Daraus lassen sich eben nicht nur die Grundlagen der europäischen, sondern
auch der nahöstlichen Kulturregion ableiten, was die spezielle Ausformung
in Europa, durchaus im Sinne des Interkulturellen Lernens, relativiert und ihr
historische Alternativen an die Seite stellt.
In
gleicher Weise deutlicher betont werden könnte auch die notwendige kritische
Auseinandersetzung mit eigenen Geschichtsbildern und Geschichtsideologien,
was z.B. im Zusammenhang mit der Frauenfrage und der Dritte-Welt-Problematik
durchaus in den RRL-Entwürfen intendiert wird, aber als generelles didaktisches
Problem jeden Geschichtsunterrichtes nicht klar genug in Erscheinung
tritt.

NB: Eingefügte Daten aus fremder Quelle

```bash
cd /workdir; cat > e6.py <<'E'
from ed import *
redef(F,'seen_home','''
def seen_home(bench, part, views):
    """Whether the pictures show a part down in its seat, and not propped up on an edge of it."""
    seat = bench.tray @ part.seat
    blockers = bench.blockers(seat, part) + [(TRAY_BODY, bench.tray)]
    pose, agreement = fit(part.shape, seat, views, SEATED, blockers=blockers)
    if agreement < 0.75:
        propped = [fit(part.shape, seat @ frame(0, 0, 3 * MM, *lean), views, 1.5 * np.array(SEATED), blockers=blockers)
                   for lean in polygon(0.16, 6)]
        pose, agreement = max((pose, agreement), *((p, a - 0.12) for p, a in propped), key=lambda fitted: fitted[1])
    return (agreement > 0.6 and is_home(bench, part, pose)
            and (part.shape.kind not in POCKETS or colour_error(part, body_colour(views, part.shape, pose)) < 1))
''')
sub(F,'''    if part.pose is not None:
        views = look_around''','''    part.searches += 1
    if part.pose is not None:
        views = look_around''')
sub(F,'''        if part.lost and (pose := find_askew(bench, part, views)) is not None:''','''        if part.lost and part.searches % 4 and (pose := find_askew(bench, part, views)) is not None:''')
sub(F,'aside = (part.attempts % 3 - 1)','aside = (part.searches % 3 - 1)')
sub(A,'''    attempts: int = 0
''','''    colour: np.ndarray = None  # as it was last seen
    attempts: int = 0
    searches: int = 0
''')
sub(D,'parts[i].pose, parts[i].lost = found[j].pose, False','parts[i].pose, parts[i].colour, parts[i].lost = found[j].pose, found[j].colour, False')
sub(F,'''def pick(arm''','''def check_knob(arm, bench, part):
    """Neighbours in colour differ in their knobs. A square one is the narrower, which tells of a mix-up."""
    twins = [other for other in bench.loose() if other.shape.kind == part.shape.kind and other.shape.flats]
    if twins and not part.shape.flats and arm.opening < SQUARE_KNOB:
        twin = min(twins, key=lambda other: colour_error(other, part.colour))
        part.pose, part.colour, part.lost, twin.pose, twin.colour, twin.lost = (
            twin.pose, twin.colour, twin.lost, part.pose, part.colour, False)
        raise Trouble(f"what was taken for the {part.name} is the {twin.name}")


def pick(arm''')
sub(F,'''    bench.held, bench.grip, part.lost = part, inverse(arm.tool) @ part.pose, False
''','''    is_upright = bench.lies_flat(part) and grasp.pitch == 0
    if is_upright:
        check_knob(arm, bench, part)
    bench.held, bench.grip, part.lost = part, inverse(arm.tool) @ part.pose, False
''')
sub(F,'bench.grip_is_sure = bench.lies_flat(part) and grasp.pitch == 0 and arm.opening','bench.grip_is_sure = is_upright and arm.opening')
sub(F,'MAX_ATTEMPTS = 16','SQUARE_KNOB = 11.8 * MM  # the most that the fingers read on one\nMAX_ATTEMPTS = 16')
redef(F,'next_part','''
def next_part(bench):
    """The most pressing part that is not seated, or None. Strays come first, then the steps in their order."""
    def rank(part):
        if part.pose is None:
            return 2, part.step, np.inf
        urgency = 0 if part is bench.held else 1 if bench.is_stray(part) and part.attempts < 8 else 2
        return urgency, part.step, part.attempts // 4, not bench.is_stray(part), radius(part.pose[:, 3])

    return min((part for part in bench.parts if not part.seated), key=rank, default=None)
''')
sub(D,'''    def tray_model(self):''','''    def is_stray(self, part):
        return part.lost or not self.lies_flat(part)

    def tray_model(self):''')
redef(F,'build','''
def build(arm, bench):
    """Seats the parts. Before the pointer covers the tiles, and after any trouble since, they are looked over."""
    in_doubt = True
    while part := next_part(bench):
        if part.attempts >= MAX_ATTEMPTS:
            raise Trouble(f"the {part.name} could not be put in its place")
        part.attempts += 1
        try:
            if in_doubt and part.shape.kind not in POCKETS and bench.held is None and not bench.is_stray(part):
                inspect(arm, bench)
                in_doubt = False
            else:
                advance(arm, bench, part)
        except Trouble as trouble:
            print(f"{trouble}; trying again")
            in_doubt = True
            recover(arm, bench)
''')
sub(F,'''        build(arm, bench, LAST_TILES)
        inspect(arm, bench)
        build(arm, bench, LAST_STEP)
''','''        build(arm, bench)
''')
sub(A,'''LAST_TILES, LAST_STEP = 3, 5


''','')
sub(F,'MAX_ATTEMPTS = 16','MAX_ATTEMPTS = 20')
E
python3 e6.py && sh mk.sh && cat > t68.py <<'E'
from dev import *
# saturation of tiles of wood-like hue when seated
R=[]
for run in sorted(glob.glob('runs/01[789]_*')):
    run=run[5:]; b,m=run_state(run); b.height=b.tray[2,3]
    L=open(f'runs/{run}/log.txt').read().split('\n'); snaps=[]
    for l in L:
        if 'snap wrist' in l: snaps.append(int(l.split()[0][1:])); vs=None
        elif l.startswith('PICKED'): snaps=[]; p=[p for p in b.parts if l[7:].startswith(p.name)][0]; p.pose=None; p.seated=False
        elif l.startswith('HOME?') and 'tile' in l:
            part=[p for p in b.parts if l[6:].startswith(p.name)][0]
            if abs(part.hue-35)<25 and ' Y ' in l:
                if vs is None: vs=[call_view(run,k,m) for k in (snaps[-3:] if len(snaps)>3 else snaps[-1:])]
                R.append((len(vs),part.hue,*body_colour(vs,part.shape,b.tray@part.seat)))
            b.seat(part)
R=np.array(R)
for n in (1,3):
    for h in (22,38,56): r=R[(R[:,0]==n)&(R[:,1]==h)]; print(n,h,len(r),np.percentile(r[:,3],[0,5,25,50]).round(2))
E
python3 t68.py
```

Auch hier könnte als mögliche Konkretisierung eine stärkere historische
Relativierung der westeuropäischen Nation- und Staatsidee erfolgen,
deren Anachronismus gerade in der gegenwärtigen Universalisierungstendenz
und ihrer Unfähigkeit zur friedenssichenden Konfliktlösung (Bosnien,
Iraq, Kurden etc.) evident geworden ist. Verschüttete nichtetatistische
Vergesellschaftsformen (in Europa z.B. die polnische Szlachta-Gesellschaft)
können hier konstruktives Geschichtsbewußtsein evozieren.